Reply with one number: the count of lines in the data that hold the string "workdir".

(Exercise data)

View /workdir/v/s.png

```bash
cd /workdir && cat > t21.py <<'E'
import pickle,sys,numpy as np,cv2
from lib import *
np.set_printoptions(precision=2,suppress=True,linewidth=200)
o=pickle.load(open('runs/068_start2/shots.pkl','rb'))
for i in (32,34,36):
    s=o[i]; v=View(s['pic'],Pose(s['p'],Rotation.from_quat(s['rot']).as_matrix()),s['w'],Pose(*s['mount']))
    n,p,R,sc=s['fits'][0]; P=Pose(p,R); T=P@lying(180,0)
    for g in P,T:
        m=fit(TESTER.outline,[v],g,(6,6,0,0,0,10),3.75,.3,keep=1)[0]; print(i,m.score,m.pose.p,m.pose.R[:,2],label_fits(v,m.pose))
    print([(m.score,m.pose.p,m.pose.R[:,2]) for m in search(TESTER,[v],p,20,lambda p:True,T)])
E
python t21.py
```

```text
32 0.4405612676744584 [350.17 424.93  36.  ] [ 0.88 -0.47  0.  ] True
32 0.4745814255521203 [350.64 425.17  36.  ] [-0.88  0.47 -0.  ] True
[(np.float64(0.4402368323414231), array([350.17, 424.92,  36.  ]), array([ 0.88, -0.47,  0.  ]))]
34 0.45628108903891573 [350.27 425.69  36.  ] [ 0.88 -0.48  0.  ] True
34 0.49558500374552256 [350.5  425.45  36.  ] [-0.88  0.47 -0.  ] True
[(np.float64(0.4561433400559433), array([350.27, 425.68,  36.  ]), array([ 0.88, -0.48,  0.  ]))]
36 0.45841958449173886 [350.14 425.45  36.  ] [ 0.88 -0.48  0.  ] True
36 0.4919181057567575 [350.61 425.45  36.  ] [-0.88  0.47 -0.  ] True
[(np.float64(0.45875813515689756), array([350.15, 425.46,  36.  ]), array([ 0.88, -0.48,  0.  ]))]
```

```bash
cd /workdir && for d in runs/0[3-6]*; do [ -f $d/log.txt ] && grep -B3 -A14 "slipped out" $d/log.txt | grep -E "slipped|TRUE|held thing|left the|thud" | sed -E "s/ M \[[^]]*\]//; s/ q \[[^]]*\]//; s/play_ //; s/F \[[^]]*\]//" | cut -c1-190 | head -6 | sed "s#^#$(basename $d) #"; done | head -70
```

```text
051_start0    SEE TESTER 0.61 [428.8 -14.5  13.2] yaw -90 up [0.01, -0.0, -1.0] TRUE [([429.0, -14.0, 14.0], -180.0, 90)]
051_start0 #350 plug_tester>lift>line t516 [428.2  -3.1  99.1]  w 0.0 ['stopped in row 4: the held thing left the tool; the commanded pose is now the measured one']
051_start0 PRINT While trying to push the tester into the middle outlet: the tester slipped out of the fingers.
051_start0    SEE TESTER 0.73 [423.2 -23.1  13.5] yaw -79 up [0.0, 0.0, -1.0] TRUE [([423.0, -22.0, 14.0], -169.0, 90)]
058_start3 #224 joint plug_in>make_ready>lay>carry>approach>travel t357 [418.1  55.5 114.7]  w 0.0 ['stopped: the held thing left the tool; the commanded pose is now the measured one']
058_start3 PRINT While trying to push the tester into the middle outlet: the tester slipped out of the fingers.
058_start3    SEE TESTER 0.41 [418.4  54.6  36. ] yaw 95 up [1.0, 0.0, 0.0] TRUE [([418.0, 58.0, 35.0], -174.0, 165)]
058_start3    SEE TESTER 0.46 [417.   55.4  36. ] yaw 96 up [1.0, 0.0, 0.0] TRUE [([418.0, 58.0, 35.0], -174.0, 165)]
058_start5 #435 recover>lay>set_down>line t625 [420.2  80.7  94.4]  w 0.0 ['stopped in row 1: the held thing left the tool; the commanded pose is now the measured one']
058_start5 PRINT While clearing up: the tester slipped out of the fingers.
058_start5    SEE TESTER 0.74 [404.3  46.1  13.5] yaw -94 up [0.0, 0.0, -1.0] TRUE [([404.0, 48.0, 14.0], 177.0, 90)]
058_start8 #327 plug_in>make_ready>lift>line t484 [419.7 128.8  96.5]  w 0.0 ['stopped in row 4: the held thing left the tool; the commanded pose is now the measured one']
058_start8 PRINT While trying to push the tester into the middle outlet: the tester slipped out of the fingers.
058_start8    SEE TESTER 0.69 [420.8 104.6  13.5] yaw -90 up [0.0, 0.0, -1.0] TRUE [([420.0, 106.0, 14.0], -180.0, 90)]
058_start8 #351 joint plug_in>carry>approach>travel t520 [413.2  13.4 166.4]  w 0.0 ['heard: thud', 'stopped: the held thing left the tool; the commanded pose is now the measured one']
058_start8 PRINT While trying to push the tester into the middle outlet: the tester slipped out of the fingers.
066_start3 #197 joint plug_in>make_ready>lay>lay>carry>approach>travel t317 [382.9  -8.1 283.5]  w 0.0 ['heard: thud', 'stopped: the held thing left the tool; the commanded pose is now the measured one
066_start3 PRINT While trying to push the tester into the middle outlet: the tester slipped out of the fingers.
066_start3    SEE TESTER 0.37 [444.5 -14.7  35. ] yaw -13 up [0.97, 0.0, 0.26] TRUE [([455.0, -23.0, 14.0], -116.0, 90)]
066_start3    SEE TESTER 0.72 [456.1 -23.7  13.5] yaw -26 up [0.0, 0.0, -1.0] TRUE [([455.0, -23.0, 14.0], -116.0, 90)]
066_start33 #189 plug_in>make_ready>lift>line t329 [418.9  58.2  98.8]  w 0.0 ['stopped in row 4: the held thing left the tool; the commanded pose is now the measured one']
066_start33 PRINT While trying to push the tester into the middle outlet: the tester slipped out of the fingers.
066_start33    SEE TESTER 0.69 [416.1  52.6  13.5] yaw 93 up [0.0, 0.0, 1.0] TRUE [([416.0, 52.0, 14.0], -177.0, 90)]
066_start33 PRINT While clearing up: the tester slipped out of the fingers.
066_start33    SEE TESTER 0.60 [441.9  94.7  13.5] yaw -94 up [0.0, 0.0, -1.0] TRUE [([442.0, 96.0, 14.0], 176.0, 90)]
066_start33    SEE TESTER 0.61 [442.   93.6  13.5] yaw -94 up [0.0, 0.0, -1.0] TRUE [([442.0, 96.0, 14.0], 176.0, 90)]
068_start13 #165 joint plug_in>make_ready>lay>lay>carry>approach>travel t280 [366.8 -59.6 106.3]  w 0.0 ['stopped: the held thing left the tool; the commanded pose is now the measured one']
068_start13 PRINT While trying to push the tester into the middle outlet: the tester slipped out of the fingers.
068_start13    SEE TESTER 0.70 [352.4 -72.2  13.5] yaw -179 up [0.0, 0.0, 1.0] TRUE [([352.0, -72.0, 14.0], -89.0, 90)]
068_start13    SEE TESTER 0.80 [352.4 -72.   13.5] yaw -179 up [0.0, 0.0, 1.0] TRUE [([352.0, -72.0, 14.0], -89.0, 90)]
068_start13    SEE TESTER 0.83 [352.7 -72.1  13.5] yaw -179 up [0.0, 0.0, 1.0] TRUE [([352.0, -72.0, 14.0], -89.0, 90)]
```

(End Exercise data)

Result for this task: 3